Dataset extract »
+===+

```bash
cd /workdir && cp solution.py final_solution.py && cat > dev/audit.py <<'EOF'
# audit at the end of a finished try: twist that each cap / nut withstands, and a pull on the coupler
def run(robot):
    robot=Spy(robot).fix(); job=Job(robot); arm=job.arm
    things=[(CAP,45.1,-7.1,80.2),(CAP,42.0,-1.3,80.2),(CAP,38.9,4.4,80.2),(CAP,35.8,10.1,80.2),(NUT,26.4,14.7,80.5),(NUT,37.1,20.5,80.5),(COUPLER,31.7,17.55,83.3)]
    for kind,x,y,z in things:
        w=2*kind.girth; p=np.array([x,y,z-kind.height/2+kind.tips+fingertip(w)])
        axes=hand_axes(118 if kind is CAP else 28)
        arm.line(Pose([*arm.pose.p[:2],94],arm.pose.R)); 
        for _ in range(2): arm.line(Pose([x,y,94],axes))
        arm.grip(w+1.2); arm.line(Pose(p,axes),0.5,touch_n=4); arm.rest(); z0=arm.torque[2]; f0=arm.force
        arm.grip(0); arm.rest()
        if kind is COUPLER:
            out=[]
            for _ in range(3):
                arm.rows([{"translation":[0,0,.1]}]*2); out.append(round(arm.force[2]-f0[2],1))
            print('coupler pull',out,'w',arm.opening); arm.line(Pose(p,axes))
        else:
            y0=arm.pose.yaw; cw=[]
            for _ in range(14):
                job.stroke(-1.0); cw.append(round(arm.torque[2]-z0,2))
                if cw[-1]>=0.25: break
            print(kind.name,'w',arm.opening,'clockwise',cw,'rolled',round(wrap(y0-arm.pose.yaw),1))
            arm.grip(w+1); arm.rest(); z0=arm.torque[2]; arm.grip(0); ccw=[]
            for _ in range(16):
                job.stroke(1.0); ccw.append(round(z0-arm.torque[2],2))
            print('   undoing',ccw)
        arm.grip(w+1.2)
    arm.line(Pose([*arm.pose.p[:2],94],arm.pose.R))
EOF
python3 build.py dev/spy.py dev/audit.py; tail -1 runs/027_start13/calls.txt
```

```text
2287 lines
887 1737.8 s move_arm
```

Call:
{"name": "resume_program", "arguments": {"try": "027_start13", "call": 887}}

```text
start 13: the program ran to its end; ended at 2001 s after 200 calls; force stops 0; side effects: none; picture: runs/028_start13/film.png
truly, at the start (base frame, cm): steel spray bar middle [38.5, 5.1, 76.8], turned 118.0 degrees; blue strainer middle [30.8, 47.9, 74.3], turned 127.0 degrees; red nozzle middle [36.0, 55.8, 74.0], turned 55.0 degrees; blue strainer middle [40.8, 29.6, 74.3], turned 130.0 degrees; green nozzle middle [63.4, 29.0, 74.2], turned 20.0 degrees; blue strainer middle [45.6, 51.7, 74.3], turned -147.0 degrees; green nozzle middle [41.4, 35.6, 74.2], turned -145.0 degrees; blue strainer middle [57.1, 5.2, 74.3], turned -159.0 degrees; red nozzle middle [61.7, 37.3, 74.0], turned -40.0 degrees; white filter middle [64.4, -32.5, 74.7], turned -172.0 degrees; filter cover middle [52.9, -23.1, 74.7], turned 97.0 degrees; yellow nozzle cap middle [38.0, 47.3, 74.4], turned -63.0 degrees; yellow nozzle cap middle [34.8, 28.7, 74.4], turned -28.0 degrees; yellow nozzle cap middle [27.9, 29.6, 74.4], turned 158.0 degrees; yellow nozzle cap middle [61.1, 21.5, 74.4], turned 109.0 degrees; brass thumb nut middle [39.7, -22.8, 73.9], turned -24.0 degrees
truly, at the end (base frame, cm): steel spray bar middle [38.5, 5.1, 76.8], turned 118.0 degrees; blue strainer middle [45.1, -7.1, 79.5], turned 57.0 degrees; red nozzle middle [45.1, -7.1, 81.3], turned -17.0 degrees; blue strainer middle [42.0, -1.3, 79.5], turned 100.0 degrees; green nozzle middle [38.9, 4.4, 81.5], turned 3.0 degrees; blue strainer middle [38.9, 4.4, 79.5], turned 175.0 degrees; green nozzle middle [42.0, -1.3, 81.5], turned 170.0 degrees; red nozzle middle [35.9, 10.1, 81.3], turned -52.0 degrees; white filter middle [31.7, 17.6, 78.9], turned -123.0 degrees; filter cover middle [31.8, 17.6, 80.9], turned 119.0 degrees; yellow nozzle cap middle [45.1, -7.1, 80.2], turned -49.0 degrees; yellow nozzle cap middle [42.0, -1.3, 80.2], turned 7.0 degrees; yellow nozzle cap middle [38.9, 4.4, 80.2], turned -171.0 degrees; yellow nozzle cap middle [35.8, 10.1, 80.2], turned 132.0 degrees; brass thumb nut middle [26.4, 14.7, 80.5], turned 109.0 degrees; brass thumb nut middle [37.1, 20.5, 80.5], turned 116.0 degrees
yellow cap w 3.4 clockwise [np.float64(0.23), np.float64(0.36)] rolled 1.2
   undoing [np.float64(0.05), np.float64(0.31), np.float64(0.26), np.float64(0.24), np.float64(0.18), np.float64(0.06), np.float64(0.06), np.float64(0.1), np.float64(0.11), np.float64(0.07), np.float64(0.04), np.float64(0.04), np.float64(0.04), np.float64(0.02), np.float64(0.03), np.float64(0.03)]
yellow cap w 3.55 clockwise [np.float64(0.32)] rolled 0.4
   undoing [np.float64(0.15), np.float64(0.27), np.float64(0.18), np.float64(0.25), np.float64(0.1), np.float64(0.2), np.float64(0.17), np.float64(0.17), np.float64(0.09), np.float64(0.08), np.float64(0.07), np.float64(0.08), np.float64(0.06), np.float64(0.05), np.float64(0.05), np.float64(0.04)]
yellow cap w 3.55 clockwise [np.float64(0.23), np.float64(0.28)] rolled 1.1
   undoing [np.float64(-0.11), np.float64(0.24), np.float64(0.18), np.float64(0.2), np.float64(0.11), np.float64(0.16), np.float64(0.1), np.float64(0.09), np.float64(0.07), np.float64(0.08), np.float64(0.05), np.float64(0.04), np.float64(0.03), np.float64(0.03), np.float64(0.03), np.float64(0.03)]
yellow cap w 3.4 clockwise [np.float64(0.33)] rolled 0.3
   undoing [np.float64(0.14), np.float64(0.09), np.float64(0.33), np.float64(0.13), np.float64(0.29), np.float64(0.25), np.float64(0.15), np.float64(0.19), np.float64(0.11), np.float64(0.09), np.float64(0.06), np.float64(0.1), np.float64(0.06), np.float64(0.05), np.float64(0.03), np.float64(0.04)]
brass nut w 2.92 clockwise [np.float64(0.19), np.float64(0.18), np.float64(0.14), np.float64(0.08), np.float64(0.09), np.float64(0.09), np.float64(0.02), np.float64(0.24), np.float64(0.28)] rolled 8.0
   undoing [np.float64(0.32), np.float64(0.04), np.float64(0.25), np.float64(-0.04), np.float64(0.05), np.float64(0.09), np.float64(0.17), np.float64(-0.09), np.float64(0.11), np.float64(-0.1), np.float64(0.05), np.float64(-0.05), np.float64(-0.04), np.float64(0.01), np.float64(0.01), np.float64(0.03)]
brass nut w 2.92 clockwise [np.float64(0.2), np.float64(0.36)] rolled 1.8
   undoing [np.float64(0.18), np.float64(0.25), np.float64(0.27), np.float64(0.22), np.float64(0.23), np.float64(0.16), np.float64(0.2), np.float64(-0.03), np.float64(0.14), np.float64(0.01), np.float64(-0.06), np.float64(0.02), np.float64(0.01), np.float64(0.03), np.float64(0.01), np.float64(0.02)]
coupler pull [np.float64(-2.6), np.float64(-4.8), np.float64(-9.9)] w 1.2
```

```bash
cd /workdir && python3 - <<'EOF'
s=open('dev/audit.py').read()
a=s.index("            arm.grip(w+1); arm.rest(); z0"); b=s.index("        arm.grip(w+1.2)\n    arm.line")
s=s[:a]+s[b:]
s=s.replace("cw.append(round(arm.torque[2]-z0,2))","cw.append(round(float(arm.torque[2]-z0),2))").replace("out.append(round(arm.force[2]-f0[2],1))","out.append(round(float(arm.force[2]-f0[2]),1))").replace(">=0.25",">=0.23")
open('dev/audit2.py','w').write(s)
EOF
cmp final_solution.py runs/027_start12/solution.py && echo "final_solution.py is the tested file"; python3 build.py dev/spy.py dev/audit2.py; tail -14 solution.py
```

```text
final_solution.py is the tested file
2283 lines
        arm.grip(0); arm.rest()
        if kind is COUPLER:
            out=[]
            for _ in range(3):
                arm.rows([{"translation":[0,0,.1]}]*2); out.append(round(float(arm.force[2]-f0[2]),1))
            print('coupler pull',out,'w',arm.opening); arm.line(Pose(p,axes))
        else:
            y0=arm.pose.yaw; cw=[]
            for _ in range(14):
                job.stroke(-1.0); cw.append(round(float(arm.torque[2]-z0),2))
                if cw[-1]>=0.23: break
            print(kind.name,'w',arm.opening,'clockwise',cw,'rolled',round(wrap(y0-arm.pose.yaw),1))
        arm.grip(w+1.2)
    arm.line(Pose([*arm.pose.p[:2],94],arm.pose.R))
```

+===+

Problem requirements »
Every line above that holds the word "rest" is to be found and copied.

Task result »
        arm.grip(w+1.2); arm.line(Pose(p,axes),0.5,touch_n=4); arm.rest(); z0=arm.torque[2]; f0=arm.force
        arm.grip(0); arm.rest()
            arm.grip(w+1); arm.rest(); z0=arm.torque[2]; arm.grip(0); ccw=[]
a=s.index("            arm.grip(w+1); arm.rest(); z0"); b=s.index("        arm.grip(w+1.2)\n    arm.line")
        arm.grip(0); arm.rest()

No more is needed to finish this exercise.